Poulenc: Concert champêtre
Premiered Today in 1929

Wanda Landowska, the harpsichordist who Concert Champêtre was written for

Wanda Landowska

Francis Poulenc first met Wanda Landowska at a private performance of Falla’s El Retablo de Maese Pedro in June 1923. On that occasion, Landowska requested concertos from both composers, and Falla’s effort premiered on 5 November 1926 in Barcelona. Poulenc, on the other hand was inspired to write “a rustic concerto,” only when he visited Landowska in her country home in Saint-Leu-la-Forêt, a place where Rousseau and Diderot once strolled, and where Couperin had lived.

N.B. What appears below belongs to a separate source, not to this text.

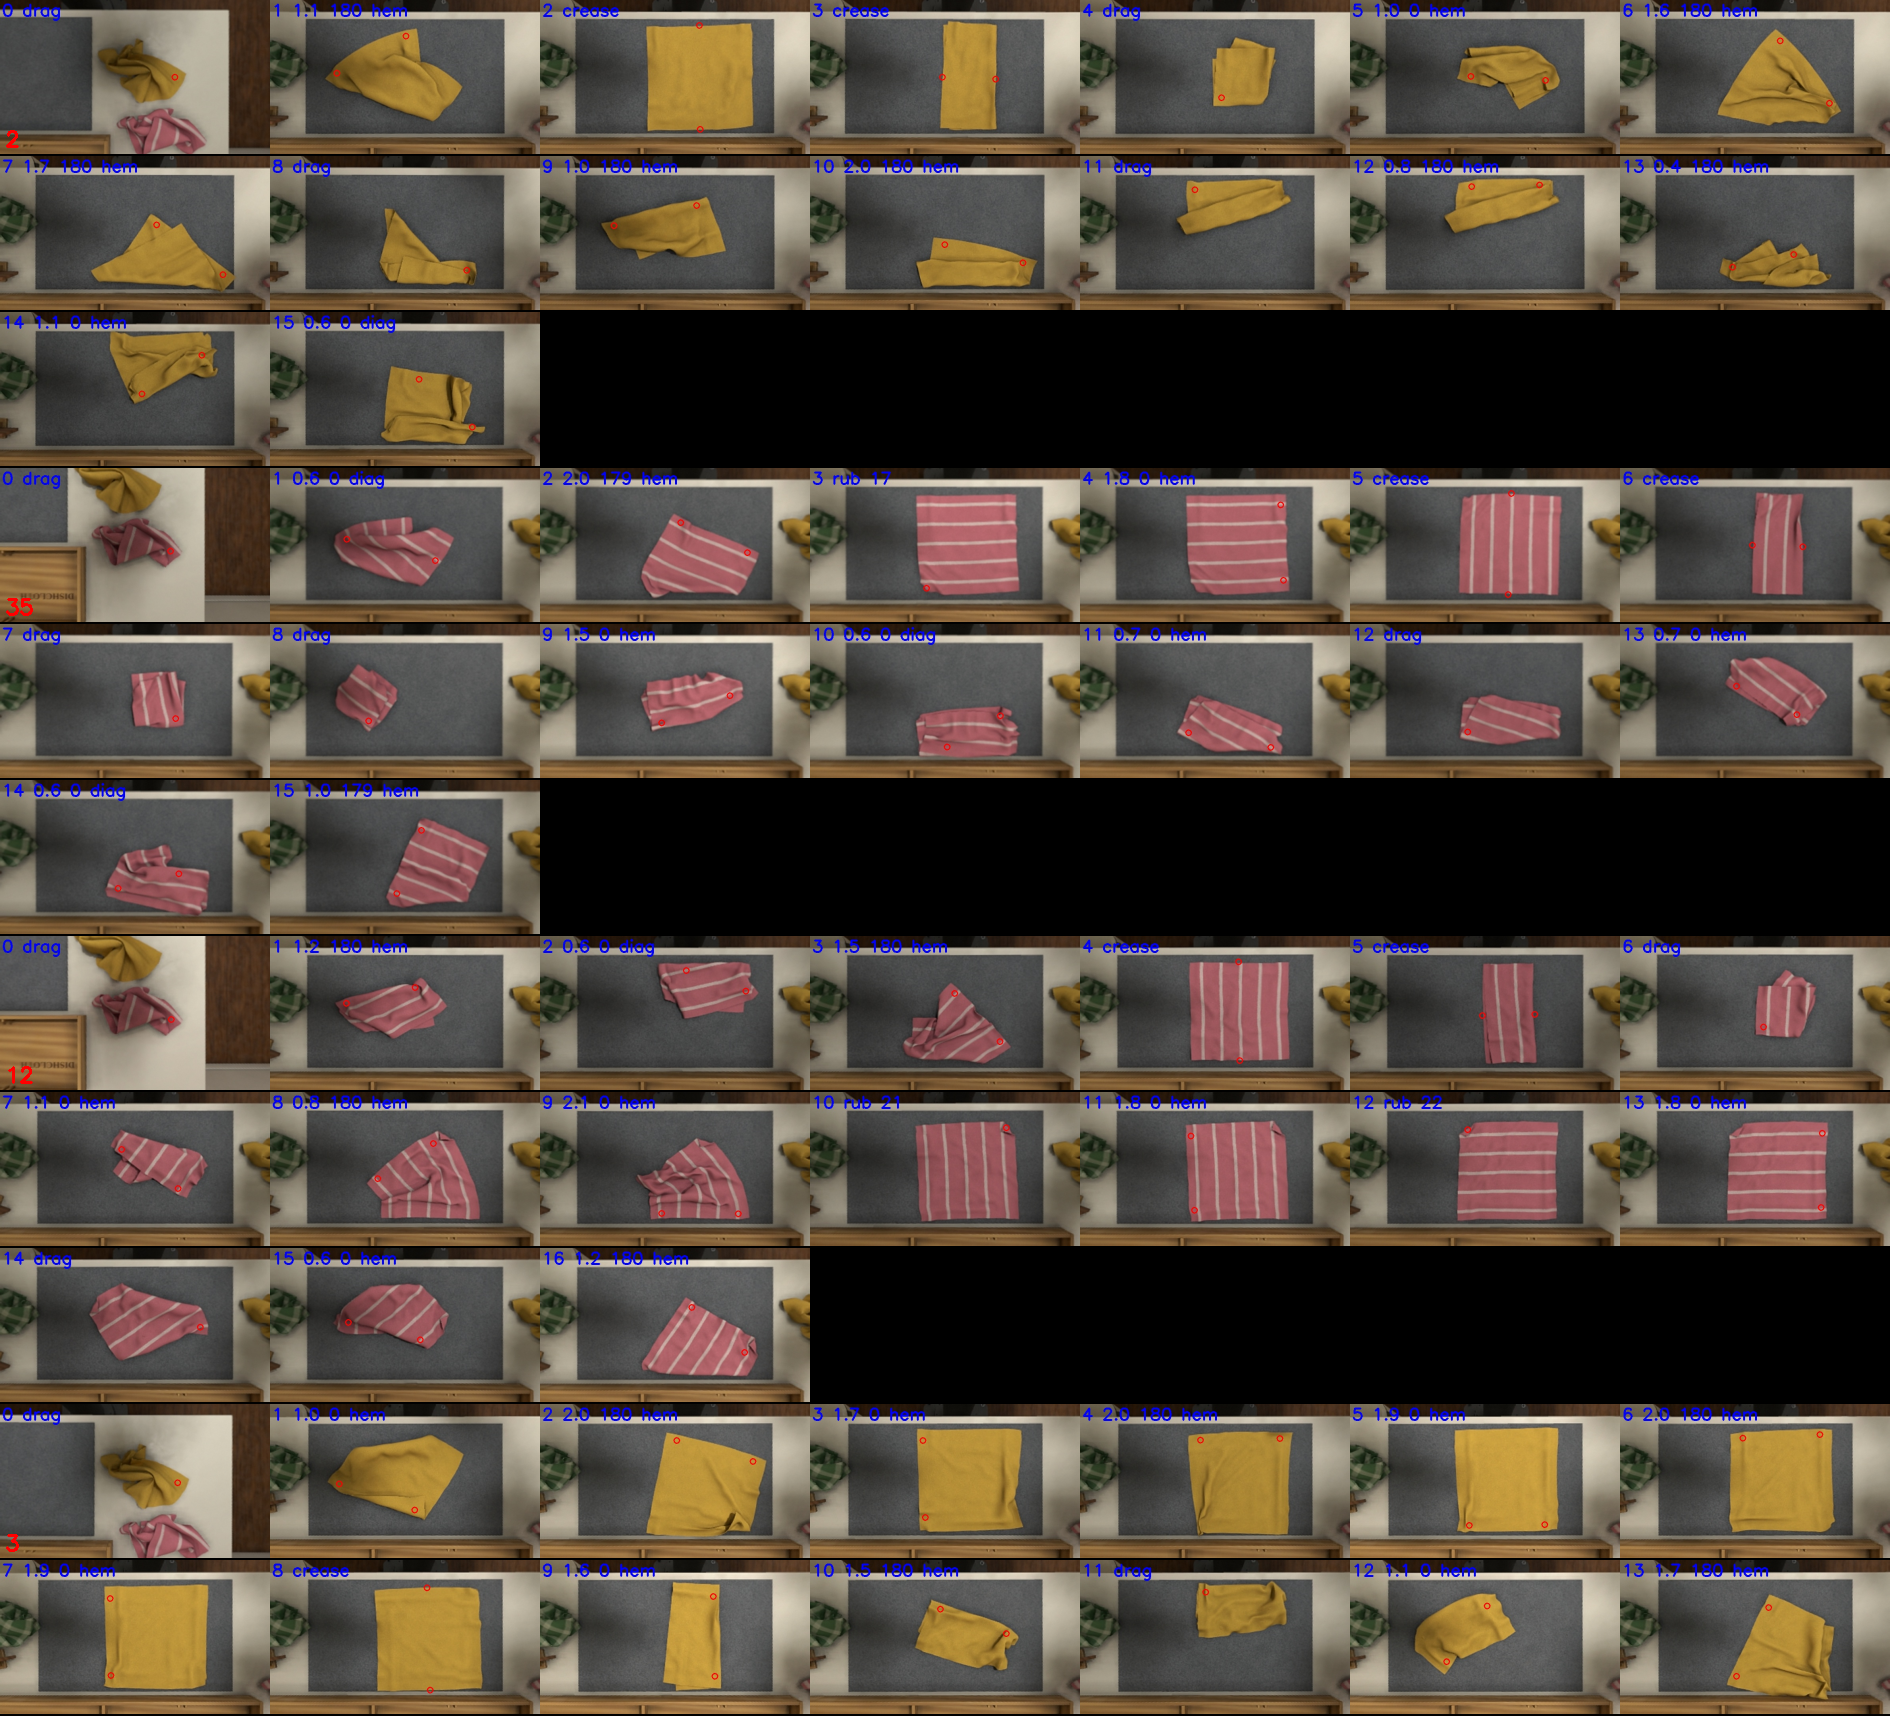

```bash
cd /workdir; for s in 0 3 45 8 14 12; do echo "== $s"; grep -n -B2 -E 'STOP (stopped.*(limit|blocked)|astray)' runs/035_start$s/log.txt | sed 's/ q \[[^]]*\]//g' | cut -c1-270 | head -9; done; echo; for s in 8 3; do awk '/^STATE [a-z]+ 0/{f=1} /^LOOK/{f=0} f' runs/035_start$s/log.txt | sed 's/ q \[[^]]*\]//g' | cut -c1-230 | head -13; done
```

Francis Poulenc and Wanda Landowska discussing the Concert Champêtre

Francis Poulenc and Wanda Landowska

Poulenc explained, “I wrote the Concert champêtre between October 1927 and September 1928, or rather made a first version of it. You know what an amazing artist Wanda Landowska is. The way in which she’s revived the harpsichord, or renovated it if you prefer, is simply miraculous. I worked with her on the first version of the work, and we went through it bar by bar, note by note.” Landowska discussed this early version with Koussevitzky, who was interested in a Boston premiere. However, Poulenc missed all initial deadlines, and his sister started to spread the news that Landowska would premiere the concerto at Salle Pleyel in Paris in June 1928.

Salle Pleyel

Salle Pleyel

That date came and went, as Landowska wanted to see Poulenc to clarify scoring and the choice of orchestral instruments. It was further delayed when Landowska was diagnosed with appendicitis and underwent surgery in October 1928. Finally, a private performance took place at Saint-Leu in the spring of 1929, with Poulenc playing the orchestral accompaniment on the piano.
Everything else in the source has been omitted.